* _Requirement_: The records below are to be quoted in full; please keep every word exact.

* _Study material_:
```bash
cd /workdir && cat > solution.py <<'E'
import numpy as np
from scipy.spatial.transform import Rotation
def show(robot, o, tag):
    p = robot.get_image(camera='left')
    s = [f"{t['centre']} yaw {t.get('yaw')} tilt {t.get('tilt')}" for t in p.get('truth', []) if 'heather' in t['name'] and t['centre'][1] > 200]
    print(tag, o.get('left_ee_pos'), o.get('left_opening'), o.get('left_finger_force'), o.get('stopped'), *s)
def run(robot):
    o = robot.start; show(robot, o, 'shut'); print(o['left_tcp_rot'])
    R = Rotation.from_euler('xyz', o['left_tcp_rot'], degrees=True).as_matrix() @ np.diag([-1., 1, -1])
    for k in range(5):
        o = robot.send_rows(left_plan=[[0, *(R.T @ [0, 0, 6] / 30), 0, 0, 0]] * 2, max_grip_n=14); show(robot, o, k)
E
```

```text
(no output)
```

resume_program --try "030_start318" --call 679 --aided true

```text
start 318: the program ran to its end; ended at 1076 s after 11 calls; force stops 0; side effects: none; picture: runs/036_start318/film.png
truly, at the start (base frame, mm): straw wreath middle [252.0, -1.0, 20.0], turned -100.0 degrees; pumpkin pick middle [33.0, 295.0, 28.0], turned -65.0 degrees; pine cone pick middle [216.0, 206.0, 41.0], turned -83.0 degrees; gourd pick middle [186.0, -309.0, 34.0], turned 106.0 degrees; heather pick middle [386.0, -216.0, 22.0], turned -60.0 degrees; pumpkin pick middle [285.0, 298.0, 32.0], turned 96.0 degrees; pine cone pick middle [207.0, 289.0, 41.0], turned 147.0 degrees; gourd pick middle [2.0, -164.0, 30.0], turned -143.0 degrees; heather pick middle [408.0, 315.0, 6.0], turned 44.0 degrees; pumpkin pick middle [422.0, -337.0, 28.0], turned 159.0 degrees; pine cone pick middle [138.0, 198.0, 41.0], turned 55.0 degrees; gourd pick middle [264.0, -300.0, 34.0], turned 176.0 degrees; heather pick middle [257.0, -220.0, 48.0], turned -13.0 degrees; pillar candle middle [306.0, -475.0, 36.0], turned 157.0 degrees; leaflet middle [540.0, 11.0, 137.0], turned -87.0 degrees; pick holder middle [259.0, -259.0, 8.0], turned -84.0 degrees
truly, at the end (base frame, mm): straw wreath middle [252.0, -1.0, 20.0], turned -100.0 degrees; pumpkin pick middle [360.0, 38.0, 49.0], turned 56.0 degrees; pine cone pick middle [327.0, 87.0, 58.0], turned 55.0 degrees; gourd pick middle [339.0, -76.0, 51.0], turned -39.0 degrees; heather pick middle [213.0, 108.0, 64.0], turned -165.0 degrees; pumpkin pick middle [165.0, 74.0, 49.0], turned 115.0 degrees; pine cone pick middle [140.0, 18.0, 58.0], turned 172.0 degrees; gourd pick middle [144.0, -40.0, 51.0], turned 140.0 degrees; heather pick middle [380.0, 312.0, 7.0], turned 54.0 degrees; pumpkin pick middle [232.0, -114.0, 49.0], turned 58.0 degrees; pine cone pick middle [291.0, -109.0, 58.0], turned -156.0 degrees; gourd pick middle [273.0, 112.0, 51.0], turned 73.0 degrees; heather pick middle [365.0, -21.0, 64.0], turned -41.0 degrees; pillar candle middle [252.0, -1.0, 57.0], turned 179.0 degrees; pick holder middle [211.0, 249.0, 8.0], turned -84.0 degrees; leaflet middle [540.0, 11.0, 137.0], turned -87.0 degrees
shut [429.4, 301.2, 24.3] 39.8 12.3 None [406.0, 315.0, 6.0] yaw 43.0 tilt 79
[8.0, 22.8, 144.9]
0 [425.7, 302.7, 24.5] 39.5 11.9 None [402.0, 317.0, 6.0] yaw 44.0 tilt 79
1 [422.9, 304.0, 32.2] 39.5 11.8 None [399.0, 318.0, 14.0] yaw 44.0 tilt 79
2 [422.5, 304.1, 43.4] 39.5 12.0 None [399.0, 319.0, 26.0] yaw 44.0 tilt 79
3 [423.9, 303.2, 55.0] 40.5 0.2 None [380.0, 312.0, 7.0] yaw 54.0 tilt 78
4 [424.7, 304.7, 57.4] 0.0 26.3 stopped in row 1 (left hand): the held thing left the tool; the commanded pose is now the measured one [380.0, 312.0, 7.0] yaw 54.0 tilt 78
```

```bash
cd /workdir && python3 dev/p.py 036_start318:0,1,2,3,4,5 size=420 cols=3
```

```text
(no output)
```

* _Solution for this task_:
```bash
cd /workdir && cat > solution.py <<'E'
import numpy as np
from scipy.spatial.transform import Rotation
def show(robot, o, tag):
    p = robot.get_image(camera='left')
    s = [f"{t['centre']} yaw {t.get('yaw')} tilt {t.get('tilt')}" for t in p.get('truth', []) if 'heather' in t['name'] and t['centre'][1] > 200]
    print(tag, o.get('left_ee_pos'), o.get('left_opening'), o.get('left_finger_force'), o.get('stopped'), *s)
def run(robot):
    o = robot.start; show(robot, o, 'shut'); print(o['left_tcp_rot'])
    R = Rotation.from_euler('xyz', o['left_tcp_rot'], degrees=True).as_matrix() @ np.diag([-1., 1, -1])
    for k in range(5):
        o = robot.send_rows(left_plan=[[0, *(R.T @ [0, 0, 6] / 30), 0, 0, 0]] * 2, max_grip_n=14); show(robot, o, k)
E
```

```text
(no output)
```

resume_program --try "030_start318" --call 679 --aided true

```text
start 318: the program ran to its end; ended at 1076 s after 11 calls; force stops 0; side effects: none; picture: runs/036_start318/film.png
truly, at the start (base frame, mm): straw wreath middle [252.0, -1.0, 20.0], turned -100.0 degrees; pumpkin pick middle [33.0, 295.0, 28.0], turned -65.0 degrees; pine cone pick middle [216.0, 206.0, 41.0], turned -83.0 degrees; gourd pick middle [186.0, -309.0, 34.0], turned 106.0 degrees; heather pick middle [386.0, -216.0, 22.0], turned -60.0 degrees; pumpkin pick middle [285.0, 298.0, 32.0], turned 96.0 degrees; pine cone pick middle [207.0, 289.0, 41.0], turned 147.0 degrees; gourd pick middle [2.0, -164.0, 30.0], turned -143.0 degrees; heather pick middle [408.0, 315.0, 6.0], turned 44.0 degrees; pumpkin pick middle [422.0, -337.0, 28.0], turned 159.0 degrees; pine cone pick middle [138.0, 198.0, 41.0], turned 55.0 degrees; gourd pick middle [264.0, -300.0, 34.0], turned 176.0 degrees; heather pick middle [257.0, -220.0, 48.0], turned -13.0 degrees; pillar candle middle [306.0, -475.0, 36.0], turned 157.0 degrees; leaflet middle [540.0, 11.0, 137.0], turned -87.0 degrees; pick holder middle [259.0, -259.0, 8.0], turned -84.0 degrees
truly, at the end (base frame, mm): straw wreath middle [252.0, -1.0, 20.0], turned -100.0 degrees; pumpkin pick middle [360.0, 38.0, 49.0], turned 56.0 degrees; pine cone pick middle [327.0, 87.0, 58.0], turned 55.0 degrees; gourd pick middle [339.0, -76.0, 51.0], turned -39.0 degrees; heather pick middle [213.0, 108.0, 64.0], turned -165.0 degrees; pumpkin pick middle [165.0, 74.0, 49.0], turned 115.0 degrees; pine cone pick middle [140.0, 18.0, 58.0], turned 172.0 degrees; gourd pick middle [144.0, -40.0, 51.0], turned 140.0 degrees; heather pick middle [380.0, 312.0, 7.0], turned 54.0 degrees; pumpkin pick middle [232.0, -114.0, 49.0], turned 58.0 degrees; pine cone pick middle [291.0, -109.0, 58.0], turned -156.0 degrees; gourd pick middle [273.0, 112.0, 51.0], turned 73.0 degrees; heather pick middle [365.0, -21.0, 64.0], turned -41.0 degrees; pillar candle middle [252.0, -1.0, 57.0], turned 179.0 degrees; pick holder middle [211.0, 249.0, 8.0], turned -84.0 degrees; leaflet middle [540.0, 11.0, 137.0], turned -87.0 degrees
shut [429.4, 301.2, 24.3] 39.8 12.3 None [406.0, 315.0, 6.0] yaw 43.0 tilt 79
[8.0, 22.8, 144.9]
0 [425.7, 302.7, 24.5] 39.5 11.9 None [402.0, 317.0, 6.0] yaw 44.0 tilt 79
1 [422.9, 304.0, 32.2] 39.5 11.8 None [399.0, 318.0, 14.0] yaw 44.0 tilt 79
2 [422.5, 304.1, 43.4] 39.5 12.0 None [399.0, 319.0, 26.0] yaw 44.0 tilt 79
3 [423.9, 303.2, 55.0] 40.5 0.2 None [380.0, 312.0, 7.0] yaw 54.0 tilt 78
4 [424.7, 304.7, 57.4] 0.0 26.3 stopped in row 1 (left hand): the held thing left the tool; the commanded pose is now the measured one [380.0, 312.0, 7.0] yaw 54.0 tilt 78
```

```bash
cd /workdir && python3 dev/p.py 036_start318:0,1,2,3,4,5 size=420 cols=3
```

```text
(no output)
```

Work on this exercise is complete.